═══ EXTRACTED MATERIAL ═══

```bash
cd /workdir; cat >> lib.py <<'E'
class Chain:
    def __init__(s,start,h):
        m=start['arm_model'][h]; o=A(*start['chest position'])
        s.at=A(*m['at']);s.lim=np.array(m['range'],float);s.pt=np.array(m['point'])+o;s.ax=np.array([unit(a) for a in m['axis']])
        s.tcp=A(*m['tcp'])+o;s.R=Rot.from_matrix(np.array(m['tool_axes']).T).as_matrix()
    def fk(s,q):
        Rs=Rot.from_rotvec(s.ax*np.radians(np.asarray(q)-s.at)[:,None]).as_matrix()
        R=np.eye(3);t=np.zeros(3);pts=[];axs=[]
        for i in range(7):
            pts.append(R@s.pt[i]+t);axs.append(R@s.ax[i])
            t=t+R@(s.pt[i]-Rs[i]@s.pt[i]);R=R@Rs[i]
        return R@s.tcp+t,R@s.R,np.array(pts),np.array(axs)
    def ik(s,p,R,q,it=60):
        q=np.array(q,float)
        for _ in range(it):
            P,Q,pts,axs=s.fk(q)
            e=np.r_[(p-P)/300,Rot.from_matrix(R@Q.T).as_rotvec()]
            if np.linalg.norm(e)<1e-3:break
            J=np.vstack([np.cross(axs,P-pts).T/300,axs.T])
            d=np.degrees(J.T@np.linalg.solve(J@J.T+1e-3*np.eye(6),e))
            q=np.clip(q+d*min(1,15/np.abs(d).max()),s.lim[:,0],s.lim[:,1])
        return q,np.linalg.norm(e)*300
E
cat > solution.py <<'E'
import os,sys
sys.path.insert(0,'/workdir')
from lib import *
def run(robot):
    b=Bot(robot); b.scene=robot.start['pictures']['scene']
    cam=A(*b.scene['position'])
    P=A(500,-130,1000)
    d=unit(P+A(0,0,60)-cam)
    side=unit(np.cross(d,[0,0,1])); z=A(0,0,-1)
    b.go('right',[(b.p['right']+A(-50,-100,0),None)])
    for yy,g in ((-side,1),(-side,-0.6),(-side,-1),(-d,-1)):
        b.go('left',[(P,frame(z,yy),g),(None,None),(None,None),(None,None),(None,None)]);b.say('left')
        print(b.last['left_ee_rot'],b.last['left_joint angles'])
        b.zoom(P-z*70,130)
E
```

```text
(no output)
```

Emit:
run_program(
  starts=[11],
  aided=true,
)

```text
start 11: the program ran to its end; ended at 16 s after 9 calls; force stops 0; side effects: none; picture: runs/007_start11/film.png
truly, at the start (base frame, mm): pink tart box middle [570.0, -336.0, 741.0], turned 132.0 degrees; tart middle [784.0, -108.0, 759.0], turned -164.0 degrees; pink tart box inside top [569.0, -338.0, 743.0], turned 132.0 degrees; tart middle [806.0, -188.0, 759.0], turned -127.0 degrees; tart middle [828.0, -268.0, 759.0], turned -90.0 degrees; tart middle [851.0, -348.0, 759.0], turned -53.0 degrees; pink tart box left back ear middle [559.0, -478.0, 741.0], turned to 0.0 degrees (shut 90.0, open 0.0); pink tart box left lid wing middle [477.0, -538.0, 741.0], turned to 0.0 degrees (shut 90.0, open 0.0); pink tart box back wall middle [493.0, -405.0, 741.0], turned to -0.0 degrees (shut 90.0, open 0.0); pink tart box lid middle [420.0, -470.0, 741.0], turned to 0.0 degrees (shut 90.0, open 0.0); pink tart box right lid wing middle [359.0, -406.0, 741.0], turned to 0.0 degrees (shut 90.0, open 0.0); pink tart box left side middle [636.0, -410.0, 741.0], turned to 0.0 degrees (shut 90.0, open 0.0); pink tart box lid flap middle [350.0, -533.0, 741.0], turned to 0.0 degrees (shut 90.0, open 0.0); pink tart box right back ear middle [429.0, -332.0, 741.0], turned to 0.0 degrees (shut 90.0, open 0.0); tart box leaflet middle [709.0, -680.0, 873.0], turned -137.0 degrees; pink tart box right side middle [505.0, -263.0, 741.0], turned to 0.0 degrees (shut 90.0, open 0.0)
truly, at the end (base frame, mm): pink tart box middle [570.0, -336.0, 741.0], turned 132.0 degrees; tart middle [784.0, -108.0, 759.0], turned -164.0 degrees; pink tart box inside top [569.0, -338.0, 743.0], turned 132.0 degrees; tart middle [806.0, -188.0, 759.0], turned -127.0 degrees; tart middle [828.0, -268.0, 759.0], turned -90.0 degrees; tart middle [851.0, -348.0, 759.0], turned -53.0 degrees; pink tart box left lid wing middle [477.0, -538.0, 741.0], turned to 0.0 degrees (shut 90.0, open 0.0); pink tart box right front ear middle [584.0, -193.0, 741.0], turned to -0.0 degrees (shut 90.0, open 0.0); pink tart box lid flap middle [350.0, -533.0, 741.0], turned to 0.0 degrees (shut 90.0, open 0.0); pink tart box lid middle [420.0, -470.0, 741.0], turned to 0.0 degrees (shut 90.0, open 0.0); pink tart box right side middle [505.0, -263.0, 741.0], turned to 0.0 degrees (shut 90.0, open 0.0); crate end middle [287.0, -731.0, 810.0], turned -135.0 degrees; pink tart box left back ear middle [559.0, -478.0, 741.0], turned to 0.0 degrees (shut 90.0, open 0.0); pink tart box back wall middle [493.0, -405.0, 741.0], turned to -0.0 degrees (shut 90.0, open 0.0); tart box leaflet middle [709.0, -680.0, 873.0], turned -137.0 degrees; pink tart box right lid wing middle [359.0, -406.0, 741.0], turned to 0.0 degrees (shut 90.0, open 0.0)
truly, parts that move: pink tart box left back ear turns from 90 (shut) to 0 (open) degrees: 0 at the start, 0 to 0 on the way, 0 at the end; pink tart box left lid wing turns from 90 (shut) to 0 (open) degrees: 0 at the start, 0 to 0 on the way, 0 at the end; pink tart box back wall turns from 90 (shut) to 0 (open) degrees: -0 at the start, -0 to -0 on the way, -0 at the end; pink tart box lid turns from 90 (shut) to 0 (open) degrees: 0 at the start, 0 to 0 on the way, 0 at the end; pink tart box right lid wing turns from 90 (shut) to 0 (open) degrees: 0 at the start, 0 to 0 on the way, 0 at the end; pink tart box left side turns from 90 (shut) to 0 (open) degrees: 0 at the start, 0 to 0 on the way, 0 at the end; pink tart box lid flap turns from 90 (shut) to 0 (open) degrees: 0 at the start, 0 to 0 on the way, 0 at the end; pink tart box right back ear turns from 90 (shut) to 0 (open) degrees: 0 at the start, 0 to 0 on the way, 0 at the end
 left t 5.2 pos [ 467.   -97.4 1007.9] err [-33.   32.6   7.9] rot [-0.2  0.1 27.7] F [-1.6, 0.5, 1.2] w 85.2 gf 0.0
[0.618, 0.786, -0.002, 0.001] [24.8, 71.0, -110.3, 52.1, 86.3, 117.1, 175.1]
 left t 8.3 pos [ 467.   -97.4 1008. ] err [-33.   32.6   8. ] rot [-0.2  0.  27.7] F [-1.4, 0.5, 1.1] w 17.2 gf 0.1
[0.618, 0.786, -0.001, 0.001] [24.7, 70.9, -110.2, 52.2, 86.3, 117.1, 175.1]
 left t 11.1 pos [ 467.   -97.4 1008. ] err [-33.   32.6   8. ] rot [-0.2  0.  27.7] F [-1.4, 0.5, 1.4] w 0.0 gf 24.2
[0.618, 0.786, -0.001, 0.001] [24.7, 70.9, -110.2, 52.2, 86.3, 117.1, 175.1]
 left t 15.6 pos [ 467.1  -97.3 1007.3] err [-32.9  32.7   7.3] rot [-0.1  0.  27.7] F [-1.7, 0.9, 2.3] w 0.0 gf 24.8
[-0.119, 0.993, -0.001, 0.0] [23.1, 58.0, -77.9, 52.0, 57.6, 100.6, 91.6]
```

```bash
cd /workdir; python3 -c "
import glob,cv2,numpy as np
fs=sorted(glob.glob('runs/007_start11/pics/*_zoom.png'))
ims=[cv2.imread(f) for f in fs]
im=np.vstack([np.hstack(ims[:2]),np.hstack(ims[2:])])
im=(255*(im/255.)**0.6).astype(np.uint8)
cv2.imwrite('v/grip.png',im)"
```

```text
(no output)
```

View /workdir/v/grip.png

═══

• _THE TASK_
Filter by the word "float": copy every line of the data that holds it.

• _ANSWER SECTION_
        s.at=A(*m['at']);s.lim=np.array(m['range'],float);s.pt=np.array(m['point'])+o;s.ax=np.array([unit(a) for a in m['axis']])
        q=np.array(q,float)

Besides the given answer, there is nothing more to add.